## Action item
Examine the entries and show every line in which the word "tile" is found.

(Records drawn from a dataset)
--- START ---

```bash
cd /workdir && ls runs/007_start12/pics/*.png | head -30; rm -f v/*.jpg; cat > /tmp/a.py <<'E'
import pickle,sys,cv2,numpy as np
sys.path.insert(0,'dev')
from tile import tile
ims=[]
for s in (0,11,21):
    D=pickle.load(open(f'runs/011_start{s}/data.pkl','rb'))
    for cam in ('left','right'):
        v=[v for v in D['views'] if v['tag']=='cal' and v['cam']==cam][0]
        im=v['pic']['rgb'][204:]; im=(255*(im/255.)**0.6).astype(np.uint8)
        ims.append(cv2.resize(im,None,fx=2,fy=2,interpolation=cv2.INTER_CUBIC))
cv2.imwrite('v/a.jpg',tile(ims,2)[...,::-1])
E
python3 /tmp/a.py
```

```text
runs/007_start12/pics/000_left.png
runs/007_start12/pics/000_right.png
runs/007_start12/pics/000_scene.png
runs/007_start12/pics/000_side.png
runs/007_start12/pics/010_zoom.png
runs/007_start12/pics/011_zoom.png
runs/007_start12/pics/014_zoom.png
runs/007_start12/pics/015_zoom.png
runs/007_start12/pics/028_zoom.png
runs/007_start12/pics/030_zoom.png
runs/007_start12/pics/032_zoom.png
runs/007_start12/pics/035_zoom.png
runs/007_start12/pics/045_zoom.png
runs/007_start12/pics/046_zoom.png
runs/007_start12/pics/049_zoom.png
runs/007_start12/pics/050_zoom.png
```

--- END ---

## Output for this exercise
from tile import tile
cv2.imwrite('v/a.jpg',tile(ims,2)[...,::-1])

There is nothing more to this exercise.